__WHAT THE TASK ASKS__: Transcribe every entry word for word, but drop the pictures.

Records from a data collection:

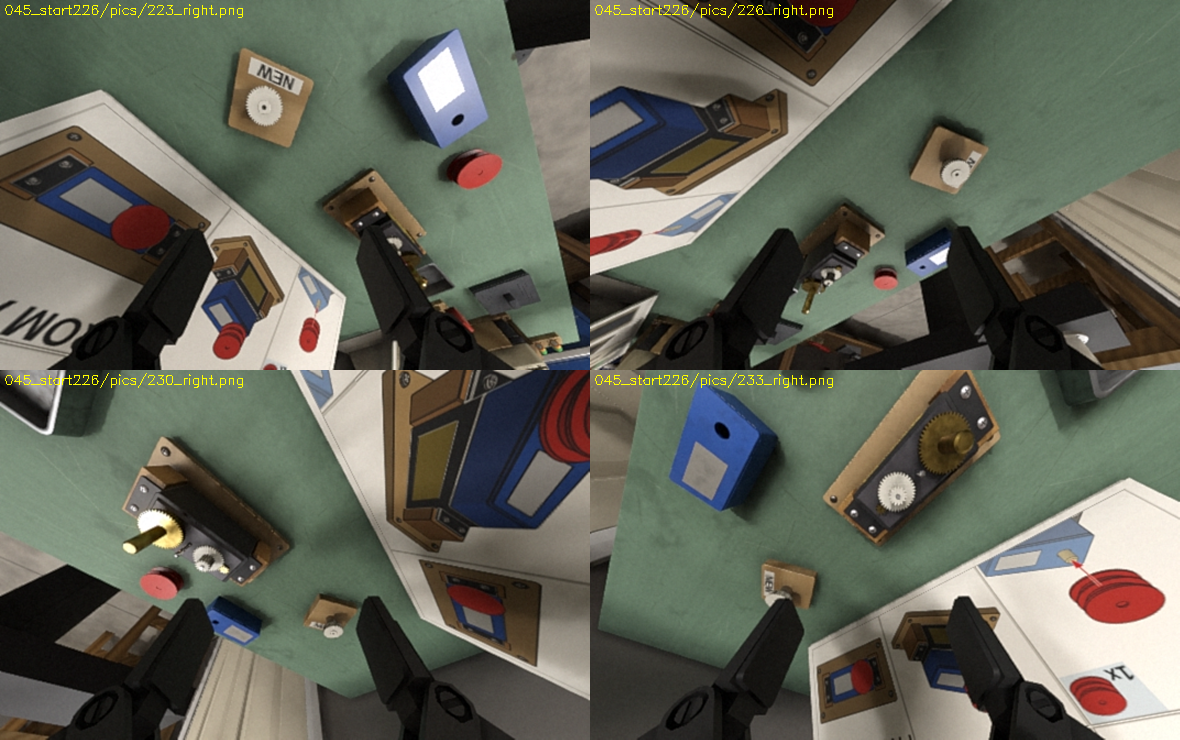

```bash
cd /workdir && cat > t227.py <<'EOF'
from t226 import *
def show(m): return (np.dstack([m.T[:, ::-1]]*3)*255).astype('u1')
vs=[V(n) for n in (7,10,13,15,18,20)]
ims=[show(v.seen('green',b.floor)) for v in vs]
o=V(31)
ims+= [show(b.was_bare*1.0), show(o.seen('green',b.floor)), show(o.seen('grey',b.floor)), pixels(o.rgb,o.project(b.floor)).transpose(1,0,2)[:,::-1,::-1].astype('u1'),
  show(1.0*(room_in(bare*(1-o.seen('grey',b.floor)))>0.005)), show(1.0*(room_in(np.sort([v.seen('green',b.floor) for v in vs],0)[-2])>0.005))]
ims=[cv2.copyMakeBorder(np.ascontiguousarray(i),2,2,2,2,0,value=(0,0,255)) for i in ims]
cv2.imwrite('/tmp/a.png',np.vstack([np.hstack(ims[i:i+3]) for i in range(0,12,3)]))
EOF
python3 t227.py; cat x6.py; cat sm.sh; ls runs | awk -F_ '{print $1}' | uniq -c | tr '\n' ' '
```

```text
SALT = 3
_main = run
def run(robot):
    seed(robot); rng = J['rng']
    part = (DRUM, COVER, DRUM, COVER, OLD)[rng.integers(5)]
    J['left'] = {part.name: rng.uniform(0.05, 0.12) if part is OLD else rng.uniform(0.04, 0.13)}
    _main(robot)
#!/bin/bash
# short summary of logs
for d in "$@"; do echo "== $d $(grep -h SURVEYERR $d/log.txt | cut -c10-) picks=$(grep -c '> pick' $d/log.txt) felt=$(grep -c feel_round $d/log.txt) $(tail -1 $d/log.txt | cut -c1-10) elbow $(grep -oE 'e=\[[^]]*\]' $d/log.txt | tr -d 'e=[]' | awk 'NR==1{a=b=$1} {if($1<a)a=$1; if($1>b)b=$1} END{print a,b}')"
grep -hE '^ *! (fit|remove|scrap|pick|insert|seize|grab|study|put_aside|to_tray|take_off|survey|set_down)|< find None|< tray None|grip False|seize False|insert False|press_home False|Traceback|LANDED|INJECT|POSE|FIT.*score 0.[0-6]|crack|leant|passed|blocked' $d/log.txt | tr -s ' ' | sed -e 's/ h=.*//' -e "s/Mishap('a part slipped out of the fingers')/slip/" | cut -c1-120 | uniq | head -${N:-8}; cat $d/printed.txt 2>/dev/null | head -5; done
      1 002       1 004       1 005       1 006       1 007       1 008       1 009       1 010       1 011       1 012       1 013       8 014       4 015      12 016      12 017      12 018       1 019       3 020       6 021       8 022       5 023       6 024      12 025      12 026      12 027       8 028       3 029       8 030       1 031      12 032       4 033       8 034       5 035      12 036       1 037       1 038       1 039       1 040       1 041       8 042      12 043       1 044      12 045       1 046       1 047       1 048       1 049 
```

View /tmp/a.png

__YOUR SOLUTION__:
```bash
cd /workdir && cat > t227.py <<'EOF'
from t226 import *
def show(m): return (np.dstack([m.T[:, ::-1]]*3)*255).astype('u1')
vs=[V(n) for n in (7,10,13,15,18,20)]
ims=[show(v.seen('green',b.floor)) for v in vs]
o=V(31)
ims+= [show(b.was_bare*1.0), show(o.seen('green',b.floor)), show(o.seen('grey',b.floor)), pixels(o.rgb,o.project(b.floor)).transpose(1,0,2)[:,::-1,::-1].astype('u1'),
  show(1.0*(room_in(bare*(1-o.seen('grey',b.floor)))>0.005)), show(1.0*(room_in(np.sort([v.seen('green',b.floor) for v in vs],0)[-2])>0.005))]
ims=[cv2.copyMakeBorder(np.ascontiguousarray(i),2,2,2,2,0,value=(0,0,255)) for i in ims]
cv2.imwrite('/tmp/a.png',np.vstack([np.hstack(ims[i:i+3]) for i in range(0,12,3)]))
EOF
python3 t227.py; cat x6.py; cat sm.sh; ls runs | awk -F_ '{print $1}' | uniq -c | tr '\n' ' '
```

```text
SALT = 3
_main = run
def run(robot):
    seed(robot); rng = J['rng']
    part = (DRUM, COVER, DRUM, COVER, OLD)[rng.integers(5)]
    J['left'] = {part.name: rng.uniform(0.05, 0.12) if part is OLD else rng.uniform(0.04, 0.13)}
    _main(robot)
#!/bin/bash
# short summary of logs
for d in "$@"; do echo "== $d $(grep -h SURVEYERR $d/log.txt | cut -c10-) picks=$(grep -c '> pick' $d/log.txt) felt=$(grep -c feel_round $d/log.txt) $(tail -1 $d/log.txt | cut -c1-10) elbow $(grep -oE 'e=\[[^]]*\]' $d/log.txt | tr -d 'e=[]' | awk 'NR==1{a=b=$1} {if($1<a)a=$1; if($1>b)b=$1} END{print a,b}')"
grep -hE '^ *! (fit|remove|scrap|pick|insert|seize|grab|study|put_aside|to_tray|take_off|survey|set_down)|< find None|< tray None|grip False|seize False|insert False|press_home False|Traceback|LANDED|INJECT|POSE|FIT.*score 0.[0-6]|crack|leant|passed|blocked' $d/log.txt | tr -s ' ' | sed -e 's/ h=.*//' -e "s/Mishap('a part slipped out of the fingers')/slip/" | cut -c1-120 | uniq | head -${N:-8}; cat $d/printed.txt 2>/dev/null | head -5; done
      1 002       1 004       1 005       1 006       1 007       1 008       1 009       1 010       1 011       1 012       1 013       8 014       4 015      12 016      12 017      12 018       1 019       3 020       6 021       8 022       5 023       6 024      12 025      12 026      12 027       8 028       3 029       8 030       1 031      12 032       4 033       8 034       5 035      12 036       1 037       1 038       1 039       1 040       1 041       8 042      12 043       1 044      12 045       1 046       1 047       1 048       1 049 
```

View /tmp/a.png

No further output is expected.